APPARIRE O ESSERE
Questa settimana la Parola del Signore che ci ha accompagnato, ci ha posto degli interrogativi seri per il nostro cammino di fede, per un cammino di sequela.
Con questa domenica ritornano gli stessi interrogativi, però questa volta sono indirizzati a ciascuno di noi, a noi battezzati, a noi che vogliamo seguire Gesù. È una pagina che vorremmo eliminare perché ci mette a disagio, ci imbarazza, mette a nudo la realtà così come del resto è tutto il Vangelo, e ci pone questo interrogativo: che cosa significa essere cristiano? Perché sono cristiano?
Penso in questo momento a quelle persone che fanno un percorso di fede, quelle persone che si definiscono devote e si creano un sacco di paranoie, che prontamente rispondono: basta andare a Messa tutte le domeniche; dire le preghiere; osservare i precetti generali della Chiesa; etc.
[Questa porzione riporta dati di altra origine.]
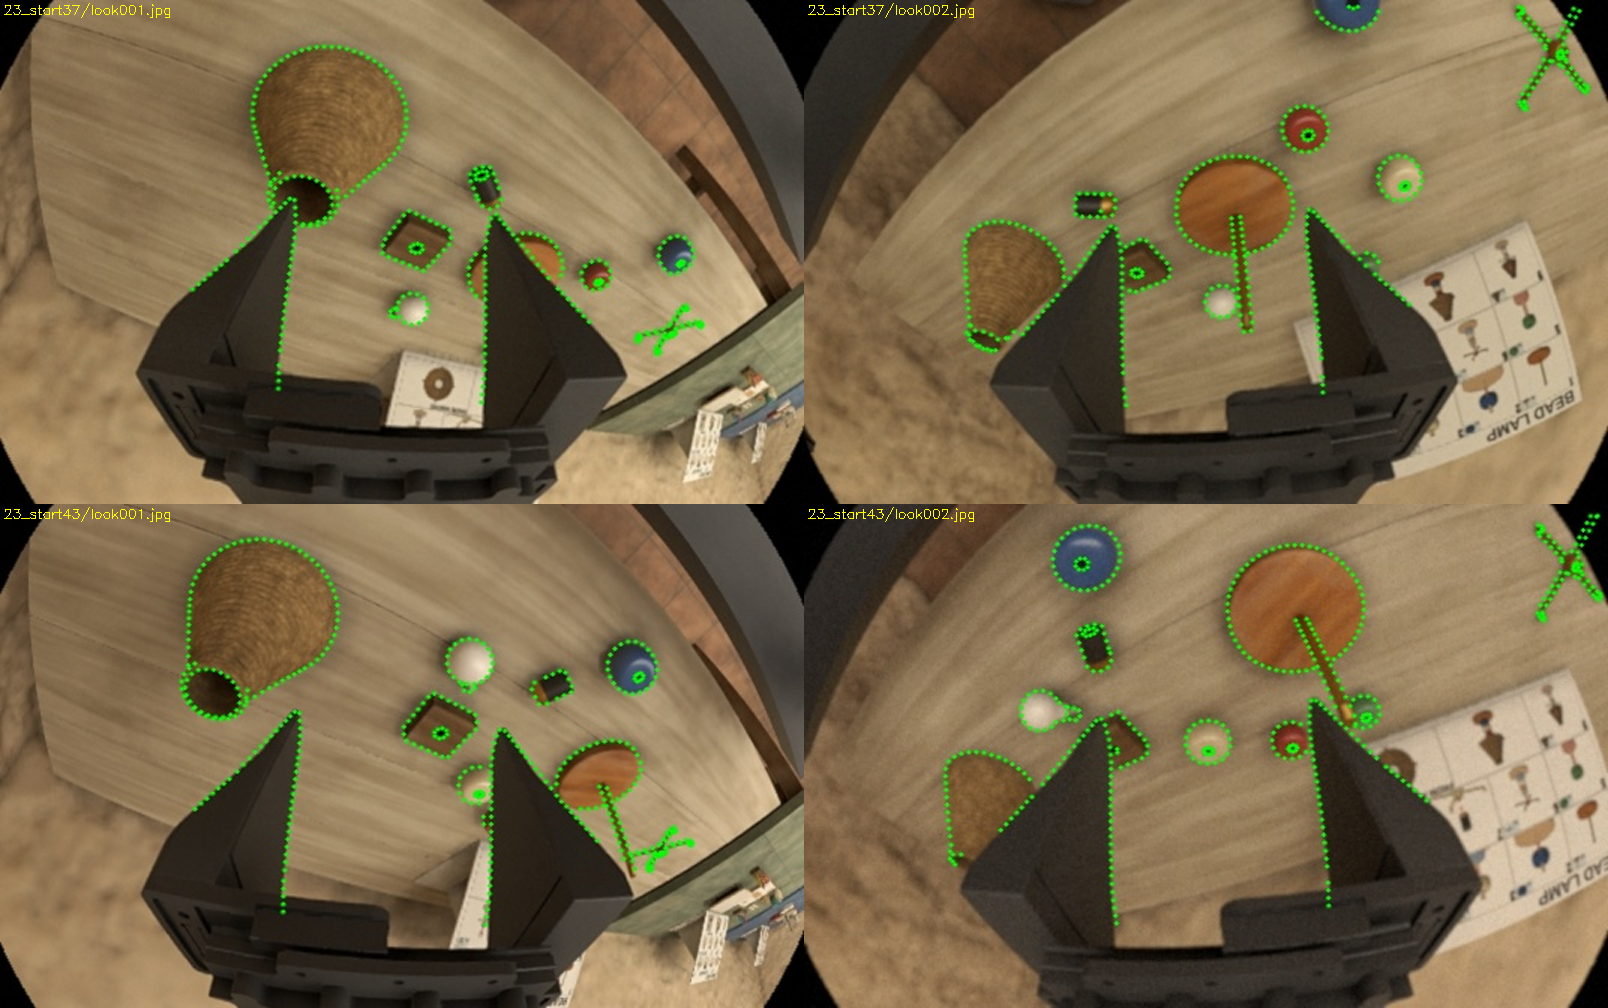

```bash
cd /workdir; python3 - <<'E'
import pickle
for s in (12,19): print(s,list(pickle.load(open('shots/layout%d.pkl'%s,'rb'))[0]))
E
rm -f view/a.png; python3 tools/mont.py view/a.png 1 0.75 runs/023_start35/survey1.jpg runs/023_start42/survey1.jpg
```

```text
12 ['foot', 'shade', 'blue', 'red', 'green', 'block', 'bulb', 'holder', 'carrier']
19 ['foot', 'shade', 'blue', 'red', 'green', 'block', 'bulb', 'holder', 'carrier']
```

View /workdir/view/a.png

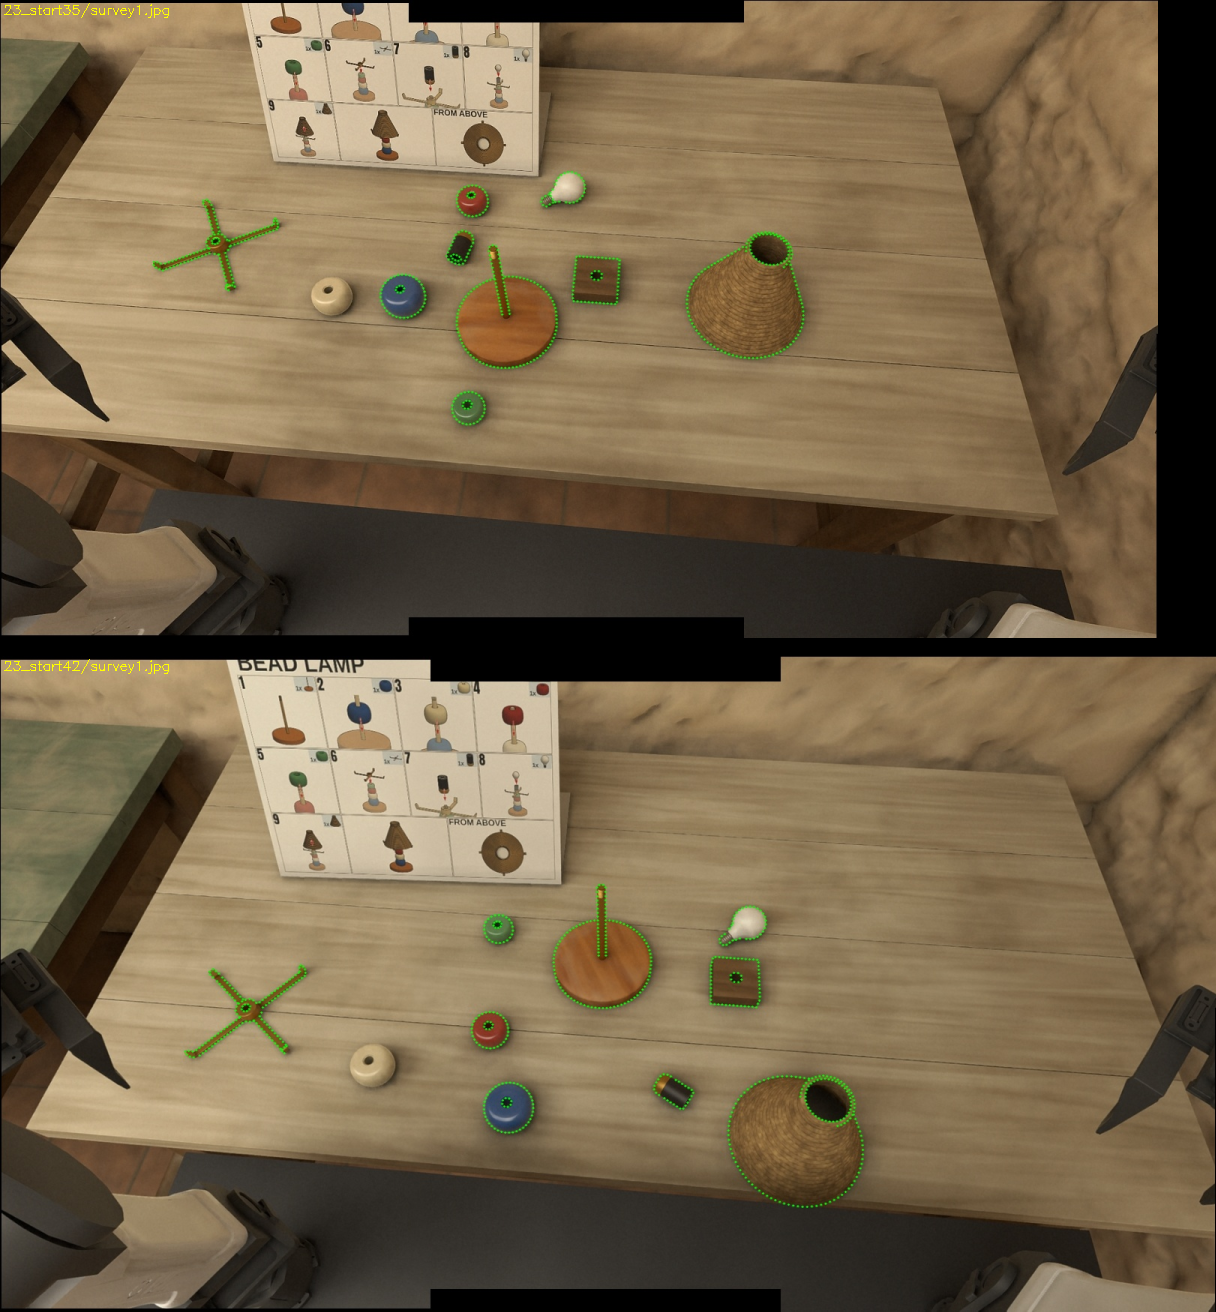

Tutte cose buone e utili per alimentare la fede ma non sufficienti per dirci cristiani autentici, perché dietro a quest’osservanza esteriore si può celare la falsità.
Il Vangelo di questa domenica ci mette in guardia dalla falsa religiosità, quella stessa falsa religiosità che andiamo criticando e che magari ci fa scegliere di non coltivare più la fede cristiana, di seguire Cristo nella vita di ogni giorno.
Non neghiamo qui quanto siamo esigenti da coloro che si professano cristiani o dai preti, dai frati, dalle suore perché la loro vita sia più in linea col Vangelo che con la moda corrente, sia più autentica. Ma non dobbiamo essere così tolleranti con noi, perché il Vangelo oggi ci invita a guardarci dentro per vedere se anche in noi ci sta una falsa religiosità, se ci sta un’esperienza infida dell’oblio che è un decadimento di Dio, della fede, della speranza, della carità che si è raffreddata. Magari abbiamo preso l’alzheimer spirituale, quel declino progressivo delle facoltà spirituali che non riconosce Dio come autore della salvezza, non riconosce in Lui il “primo amore”.
Gesù nel Vangelo ci dice di non imitare il modo di fare degli scribi e dei farisei perché il rischio è quello evidenziato dal profeta Malachia che descrive, sia gli scribi che i farisei e quanti seguono il loro modo di fare, così: "Avete deviato dalla retta via e siete stati d'inciampo a molti con il vostro insegnamento" (Mal 2,8).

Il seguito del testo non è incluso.